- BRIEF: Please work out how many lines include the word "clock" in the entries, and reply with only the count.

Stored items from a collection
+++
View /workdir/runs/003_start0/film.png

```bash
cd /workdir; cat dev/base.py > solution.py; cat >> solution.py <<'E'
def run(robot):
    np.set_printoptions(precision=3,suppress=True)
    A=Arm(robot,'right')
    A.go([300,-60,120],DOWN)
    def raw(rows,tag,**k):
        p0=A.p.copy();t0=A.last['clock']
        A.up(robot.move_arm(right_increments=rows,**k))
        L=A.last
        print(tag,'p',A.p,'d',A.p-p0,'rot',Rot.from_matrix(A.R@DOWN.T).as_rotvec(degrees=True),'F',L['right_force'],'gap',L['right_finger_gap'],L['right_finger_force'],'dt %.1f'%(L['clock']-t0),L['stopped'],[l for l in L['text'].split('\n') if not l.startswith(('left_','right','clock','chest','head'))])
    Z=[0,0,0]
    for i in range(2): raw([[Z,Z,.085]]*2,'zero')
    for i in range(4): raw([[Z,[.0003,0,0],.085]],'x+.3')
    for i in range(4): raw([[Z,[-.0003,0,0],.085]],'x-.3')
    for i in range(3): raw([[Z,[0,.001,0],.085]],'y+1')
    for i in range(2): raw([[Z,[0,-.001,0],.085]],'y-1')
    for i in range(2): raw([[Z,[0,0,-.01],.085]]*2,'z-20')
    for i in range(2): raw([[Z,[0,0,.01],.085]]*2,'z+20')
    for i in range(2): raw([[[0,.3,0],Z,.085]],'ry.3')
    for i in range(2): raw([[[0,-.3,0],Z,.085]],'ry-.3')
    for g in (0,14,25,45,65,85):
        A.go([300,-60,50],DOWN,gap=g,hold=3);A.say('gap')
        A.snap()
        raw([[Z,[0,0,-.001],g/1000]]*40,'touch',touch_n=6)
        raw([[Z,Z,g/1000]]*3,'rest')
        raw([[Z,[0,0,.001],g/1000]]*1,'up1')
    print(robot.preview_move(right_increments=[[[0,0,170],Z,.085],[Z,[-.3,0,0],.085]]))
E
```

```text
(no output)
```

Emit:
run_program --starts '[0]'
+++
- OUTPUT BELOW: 2